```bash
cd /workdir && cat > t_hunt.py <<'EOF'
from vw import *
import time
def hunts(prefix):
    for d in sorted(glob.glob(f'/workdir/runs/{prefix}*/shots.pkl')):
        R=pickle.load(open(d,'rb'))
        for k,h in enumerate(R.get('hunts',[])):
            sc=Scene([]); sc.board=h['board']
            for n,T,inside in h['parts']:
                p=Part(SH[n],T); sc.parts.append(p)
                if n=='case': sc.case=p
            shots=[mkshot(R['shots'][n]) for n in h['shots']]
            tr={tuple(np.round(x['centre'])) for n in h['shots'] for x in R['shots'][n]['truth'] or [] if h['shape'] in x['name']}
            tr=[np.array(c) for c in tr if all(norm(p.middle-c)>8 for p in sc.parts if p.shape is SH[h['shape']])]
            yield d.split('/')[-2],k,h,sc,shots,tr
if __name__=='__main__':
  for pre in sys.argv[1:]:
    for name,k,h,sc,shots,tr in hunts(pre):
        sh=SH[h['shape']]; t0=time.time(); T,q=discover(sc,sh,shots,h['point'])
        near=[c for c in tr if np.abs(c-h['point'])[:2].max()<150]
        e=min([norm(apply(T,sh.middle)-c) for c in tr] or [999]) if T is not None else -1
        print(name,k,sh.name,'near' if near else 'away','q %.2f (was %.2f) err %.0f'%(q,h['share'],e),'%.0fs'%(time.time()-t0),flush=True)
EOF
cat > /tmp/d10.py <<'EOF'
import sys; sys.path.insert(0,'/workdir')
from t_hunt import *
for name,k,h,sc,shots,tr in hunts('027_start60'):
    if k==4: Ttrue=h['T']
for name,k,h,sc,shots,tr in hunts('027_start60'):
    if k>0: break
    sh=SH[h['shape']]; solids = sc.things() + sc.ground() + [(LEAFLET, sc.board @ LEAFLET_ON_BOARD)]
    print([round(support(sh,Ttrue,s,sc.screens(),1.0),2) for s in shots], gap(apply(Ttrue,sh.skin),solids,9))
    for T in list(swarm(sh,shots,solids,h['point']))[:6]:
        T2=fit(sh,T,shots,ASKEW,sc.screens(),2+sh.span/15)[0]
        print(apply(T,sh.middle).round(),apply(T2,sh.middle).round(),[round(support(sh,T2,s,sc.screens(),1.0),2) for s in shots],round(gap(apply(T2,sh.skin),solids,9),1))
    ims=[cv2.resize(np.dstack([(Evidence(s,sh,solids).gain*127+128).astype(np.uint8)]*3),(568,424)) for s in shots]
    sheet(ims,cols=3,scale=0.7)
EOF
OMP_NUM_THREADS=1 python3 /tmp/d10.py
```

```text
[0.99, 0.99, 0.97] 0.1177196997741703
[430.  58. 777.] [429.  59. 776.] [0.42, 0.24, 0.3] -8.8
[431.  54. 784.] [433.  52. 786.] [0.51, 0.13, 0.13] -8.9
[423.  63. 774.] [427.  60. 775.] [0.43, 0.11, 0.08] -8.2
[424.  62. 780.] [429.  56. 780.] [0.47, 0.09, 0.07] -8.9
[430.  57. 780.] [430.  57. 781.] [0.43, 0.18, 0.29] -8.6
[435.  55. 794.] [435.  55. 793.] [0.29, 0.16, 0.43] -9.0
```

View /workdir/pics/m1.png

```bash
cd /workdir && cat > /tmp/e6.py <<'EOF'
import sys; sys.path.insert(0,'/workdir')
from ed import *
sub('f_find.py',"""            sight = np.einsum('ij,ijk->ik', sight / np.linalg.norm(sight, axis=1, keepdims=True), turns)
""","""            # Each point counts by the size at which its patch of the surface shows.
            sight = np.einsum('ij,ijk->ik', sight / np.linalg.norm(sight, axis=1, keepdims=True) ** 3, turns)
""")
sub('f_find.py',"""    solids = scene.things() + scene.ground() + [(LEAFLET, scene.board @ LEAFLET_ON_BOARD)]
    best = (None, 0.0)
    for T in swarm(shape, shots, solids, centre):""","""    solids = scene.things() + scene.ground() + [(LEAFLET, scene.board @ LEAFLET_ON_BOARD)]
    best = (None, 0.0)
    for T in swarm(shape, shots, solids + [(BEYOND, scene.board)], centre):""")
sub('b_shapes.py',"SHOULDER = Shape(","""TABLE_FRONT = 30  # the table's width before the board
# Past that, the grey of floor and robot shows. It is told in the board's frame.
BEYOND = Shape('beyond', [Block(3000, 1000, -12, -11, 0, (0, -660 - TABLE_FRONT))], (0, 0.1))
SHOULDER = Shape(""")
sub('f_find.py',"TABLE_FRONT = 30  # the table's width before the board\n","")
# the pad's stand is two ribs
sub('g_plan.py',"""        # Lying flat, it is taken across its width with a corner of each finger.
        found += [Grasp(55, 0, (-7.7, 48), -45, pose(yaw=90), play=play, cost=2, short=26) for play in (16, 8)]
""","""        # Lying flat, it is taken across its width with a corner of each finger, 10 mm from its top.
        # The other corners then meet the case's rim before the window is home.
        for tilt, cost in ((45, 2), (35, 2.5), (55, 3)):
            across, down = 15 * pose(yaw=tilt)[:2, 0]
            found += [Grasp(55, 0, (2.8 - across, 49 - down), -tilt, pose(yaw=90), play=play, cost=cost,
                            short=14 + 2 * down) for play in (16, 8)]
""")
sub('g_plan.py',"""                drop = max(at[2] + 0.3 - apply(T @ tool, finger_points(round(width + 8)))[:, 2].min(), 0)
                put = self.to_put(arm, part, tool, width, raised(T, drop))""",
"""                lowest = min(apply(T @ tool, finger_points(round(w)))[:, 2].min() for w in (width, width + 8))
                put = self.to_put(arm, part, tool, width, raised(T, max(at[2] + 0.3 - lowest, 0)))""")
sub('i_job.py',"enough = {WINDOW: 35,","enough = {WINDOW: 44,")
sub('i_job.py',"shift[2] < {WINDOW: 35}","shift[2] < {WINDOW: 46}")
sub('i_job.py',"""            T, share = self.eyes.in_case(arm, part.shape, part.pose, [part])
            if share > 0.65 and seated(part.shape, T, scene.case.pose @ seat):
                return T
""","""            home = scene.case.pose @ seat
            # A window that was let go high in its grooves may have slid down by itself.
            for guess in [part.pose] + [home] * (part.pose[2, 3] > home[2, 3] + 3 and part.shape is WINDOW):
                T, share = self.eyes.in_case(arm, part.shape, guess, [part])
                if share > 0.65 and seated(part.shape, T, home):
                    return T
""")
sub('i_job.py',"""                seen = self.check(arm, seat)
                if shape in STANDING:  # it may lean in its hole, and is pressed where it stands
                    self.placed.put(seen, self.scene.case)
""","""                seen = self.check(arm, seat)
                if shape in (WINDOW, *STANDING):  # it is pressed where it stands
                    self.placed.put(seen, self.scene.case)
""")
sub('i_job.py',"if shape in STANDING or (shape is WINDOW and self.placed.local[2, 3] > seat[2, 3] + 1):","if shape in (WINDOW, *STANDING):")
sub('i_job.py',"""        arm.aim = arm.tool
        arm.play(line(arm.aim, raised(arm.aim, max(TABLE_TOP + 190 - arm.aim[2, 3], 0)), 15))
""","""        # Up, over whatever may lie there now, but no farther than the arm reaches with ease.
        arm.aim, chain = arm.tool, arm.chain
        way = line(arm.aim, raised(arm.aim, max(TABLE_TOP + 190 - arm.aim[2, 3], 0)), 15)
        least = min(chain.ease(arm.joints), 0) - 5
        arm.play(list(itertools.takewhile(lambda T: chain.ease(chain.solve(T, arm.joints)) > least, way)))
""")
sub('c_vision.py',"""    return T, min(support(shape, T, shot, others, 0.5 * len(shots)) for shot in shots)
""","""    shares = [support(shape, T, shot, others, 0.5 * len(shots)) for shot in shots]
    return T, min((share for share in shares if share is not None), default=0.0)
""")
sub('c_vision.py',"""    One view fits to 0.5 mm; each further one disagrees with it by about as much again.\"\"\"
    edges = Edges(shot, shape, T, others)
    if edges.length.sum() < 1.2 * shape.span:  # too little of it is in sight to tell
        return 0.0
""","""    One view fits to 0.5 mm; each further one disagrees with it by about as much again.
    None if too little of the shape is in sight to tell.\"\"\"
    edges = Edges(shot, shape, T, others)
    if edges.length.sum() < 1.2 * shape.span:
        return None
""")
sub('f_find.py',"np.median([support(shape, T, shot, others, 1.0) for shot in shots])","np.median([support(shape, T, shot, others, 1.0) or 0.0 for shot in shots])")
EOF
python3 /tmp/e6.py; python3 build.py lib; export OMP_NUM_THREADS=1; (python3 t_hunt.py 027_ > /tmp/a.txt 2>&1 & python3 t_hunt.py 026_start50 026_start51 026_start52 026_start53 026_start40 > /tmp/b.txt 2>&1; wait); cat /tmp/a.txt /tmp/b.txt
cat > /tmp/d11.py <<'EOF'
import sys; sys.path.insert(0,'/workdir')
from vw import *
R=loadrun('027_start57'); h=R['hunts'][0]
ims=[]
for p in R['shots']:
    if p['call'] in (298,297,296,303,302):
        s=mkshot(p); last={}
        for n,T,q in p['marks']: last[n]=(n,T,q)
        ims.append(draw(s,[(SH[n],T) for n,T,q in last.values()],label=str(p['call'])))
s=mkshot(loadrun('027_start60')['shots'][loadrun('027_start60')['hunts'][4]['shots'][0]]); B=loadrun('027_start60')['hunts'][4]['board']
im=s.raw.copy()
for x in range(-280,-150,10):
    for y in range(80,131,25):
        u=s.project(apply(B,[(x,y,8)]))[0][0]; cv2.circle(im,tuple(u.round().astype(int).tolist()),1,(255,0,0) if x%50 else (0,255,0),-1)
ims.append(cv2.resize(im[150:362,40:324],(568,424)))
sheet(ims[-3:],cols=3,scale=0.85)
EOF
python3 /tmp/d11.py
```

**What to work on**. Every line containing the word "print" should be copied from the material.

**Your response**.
        print(name,k,sh.name,'near' if near else 'away','q %.2f (was %.2f) err %.0f'%(q,h['share'],e),'%.0fs'%(time.time()-t0),flush=True)
    print([round(support(sh,Ttrue,s,sc.screens(),1.0),2) for s in shots], gap(apply(Ttrue,sh.skin),solids,9))
        print(apply(T,sh.middle).round(),apply(T2,sh.middle).round(),[round(support(sh,T2,s,sc.screens(),1.0),2) for s in shots],round(gap(apply(T2,sh.skin),solids,9),1))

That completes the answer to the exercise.